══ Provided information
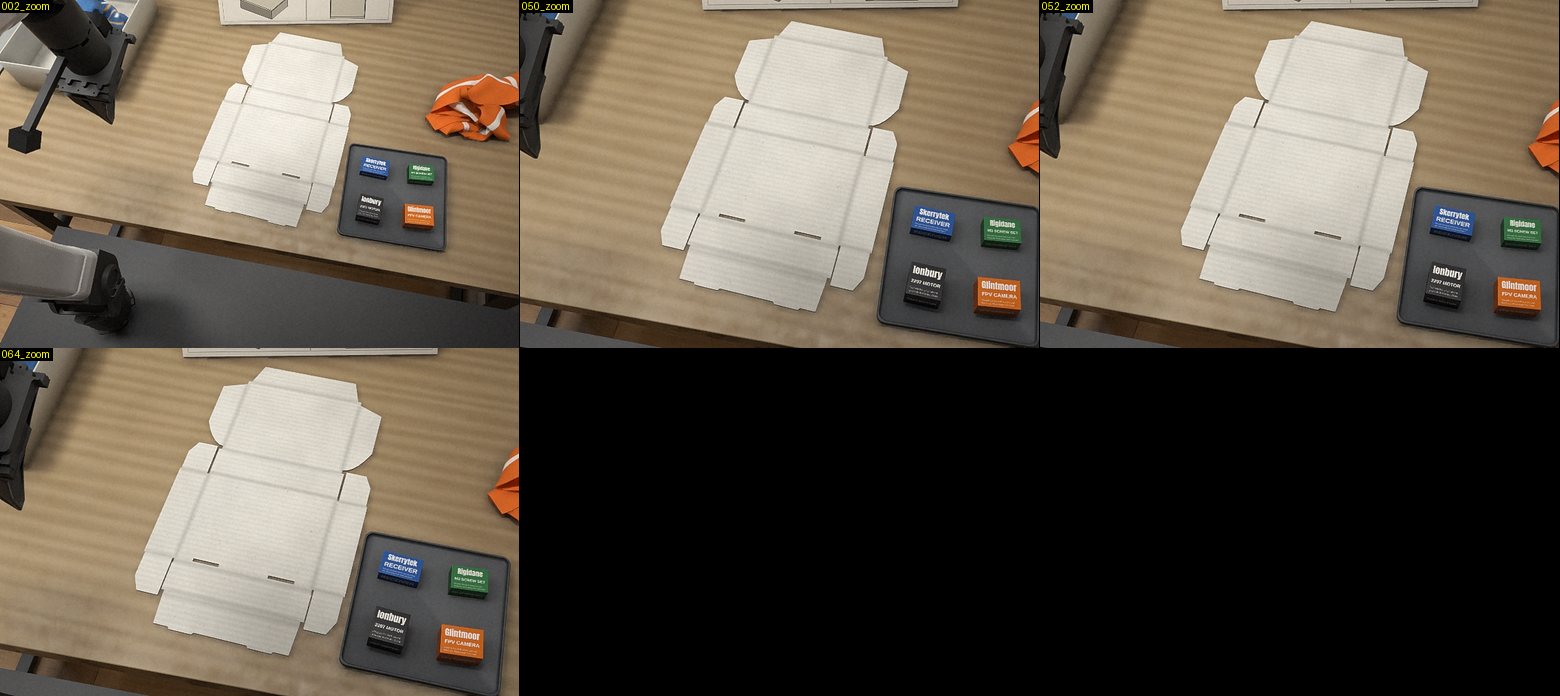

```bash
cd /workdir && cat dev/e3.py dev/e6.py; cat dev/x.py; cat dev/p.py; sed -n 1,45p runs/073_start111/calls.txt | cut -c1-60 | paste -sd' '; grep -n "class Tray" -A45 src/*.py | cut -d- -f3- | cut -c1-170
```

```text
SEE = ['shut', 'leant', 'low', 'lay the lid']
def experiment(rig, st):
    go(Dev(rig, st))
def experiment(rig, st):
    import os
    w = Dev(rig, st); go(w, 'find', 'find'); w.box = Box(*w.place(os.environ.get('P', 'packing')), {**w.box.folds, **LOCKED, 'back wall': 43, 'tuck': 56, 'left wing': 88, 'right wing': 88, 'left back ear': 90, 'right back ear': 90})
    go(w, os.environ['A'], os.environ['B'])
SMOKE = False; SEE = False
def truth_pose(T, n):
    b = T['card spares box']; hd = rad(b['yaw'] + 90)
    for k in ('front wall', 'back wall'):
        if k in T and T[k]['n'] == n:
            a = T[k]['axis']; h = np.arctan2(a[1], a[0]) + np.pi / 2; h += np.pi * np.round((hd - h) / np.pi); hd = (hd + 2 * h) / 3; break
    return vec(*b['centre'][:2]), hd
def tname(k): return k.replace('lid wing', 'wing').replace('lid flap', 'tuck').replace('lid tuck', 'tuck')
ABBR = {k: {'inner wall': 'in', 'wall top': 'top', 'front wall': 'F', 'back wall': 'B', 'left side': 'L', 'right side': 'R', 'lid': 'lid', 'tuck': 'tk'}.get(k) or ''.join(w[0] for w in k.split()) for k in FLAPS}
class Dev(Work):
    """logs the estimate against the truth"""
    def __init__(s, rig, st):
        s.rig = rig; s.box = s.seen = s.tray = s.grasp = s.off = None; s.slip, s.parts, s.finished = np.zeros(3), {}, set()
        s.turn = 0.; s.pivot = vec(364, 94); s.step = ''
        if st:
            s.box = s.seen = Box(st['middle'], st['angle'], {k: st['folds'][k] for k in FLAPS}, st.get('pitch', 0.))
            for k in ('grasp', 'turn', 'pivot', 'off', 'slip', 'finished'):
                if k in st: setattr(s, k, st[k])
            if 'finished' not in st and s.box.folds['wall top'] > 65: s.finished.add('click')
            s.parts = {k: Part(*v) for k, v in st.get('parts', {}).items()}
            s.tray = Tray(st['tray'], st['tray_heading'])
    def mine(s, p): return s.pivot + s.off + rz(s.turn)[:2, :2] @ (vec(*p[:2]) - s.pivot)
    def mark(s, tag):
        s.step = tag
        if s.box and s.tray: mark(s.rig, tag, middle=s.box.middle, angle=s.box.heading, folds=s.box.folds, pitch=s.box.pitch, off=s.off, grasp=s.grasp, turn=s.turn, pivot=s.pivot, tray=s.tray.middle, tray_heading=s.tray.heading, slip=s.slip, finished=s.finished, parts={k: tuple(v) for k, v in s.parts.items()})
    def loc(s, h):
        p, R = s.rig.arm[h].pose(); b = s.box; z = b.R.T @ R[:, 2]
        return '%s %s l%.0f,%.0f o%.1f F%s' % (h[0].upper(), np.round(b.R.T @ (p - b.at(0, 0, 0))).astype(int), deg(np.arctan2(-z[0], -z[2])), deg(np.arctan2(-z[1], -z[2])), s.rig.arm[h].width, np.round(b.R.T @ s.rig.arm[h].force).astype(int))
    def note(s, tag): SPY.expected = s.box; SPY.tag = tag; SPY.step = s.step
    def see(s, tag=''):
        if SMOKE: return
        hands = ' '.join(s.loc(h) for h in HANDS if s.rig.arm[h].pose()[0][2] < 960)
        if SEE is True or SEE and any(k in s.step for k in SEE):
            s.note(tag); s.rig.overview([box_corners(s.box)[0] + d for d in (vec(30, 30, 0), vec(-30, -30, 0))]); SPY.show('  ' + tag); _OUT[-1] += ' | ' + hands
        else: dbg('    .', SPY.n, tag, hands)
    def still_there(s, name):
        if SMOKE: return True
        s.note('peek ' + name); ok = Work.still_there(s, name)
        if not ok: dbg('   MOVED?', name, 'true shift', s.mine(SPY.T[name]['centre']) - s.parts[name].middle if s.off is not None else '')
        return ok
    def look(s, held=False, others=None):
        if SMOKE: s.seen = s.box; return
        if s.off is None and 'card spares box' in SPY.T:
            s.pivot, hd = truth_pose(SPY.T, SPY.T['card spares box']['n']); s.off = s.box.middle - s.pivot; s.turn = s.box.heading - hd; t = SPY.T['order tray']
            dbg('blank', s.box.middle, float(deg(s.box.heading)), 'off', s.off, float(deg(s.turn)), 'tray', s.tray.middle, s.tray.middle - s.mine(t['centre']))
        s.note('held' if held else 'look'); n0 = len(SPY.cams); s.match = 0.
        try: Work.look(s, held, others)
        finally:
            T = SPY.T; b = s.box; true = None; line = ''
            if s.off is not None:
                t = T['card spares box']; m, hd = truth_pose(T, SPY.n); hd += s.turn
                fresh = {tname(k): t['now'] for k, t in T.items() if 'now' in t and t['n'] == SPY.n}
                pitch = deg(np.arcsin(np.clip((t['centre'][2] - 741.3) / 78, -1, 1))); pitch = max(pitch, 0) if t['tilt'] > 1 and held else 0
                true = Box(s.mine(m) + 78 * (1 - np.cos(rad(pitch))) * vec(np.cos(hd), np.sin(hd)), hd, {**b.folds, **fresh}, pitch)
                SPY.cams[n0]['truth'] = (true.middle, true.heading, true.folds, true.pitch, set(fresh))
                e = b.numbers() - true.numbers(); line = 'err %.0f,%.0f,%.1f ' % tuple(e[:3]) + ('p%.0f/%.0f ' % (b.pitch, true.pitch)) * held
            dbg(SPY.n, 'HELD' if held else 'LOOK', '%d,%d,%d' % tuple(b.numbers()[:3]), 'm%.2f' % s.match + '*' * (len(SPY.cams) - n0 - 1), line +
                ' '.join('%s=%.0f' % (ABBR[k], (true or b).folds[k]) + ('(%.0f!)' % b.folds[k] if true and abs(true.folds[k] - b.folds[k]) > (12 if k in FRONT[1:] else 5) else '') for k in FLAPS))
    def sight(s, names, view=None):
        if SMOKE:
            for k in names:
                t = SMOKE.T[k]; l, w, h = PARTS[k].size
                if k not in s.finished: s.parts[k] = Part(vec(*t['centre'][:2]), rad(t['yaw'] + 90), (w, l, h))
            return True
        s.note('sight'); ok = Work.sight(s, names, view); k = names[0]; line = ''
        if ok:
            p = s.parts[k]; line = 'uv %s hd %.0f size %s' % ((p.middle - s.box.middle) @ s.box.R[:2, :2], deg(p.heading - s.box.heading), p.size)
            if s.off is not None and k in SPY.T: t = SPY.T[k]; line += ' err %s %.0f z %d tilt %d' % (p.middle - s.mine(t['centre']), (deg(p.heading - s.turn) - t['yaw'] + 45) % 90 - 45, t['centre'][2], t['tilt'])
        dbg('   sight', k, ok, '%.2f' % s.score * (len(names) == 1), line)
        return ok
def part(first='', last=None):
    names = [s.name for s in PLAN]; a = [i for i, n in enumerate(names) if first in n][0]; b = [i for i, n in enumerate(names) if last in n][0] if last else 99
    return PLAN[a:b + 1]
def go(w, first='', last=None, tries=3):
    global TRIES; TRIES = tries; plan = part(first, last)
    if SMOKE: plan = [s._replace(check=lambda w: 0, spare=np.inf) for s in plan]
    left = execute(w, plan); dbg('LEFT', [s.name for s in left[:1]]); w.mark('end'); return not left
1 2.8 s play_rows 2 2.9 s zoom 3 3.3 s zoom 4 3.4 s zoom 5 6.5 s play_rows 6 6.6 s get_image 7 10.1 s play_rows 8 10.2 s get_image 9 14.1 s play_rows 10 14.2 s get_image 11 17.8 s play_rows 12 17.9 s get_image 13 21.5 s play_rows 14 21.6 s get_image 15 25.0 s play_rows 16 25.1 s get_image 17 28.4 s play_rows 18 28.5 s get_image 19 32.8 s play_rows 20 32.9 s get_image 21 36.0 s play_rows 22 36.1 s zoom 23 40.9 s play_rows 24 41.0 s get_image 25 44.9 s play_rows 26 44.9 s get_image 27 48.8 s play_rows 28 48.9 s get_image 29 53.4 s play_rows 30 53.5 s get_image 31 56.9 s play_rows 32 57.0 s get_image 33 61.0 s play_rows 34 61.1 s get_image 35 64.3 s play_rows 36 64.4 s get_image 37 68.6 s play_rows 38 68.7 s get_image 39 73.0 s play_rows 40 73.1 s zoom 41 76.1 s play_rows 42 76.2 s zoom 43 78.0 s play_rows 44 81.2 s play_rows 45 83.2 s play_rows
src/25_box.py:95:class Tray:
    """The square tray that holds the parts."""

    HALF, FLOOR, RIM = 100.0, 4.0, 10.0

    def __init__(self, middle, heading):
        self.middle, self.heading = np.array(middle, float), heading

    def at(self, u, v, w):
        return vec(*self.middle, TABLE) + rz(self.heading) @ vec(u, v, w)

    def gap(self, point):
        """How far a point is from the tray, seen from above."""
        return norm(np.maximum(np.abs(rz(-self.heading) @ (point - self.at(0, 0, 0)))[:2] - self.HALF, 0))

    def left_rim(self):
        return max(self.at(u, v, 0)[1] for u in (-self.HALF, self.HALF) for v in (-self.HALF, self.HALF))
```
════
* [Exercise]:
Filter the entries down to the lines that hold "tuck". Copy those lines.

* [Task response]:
    w = Dev(rig, st); go(w, 'find', 'find'); w.box = Box(*w.place(os.environ.get('P', 'packing')), {**w.box.folds, **LOCKED, 'back wall': 43, 'tuck': 56, 'left wing': 88, 'right wing': 88, 'left back ear': 90, 'right back ear': 90})
def tname(k): return k.replace('lid wing', 'wing').replace('lid flap', 'tuck').replace('lid tuck', 'tuck')
ABBR = {k: {'inner wall': 'in', 'wall top': 'top', 'front wall': 'F', 'back wall': 'B', 'left side': 'L', 'right side': 'R', 'lid': 'lid', 'tuck': 'tk'}.get(k) or ''.join(w[0] for w in k.split()) for k in FLAPS}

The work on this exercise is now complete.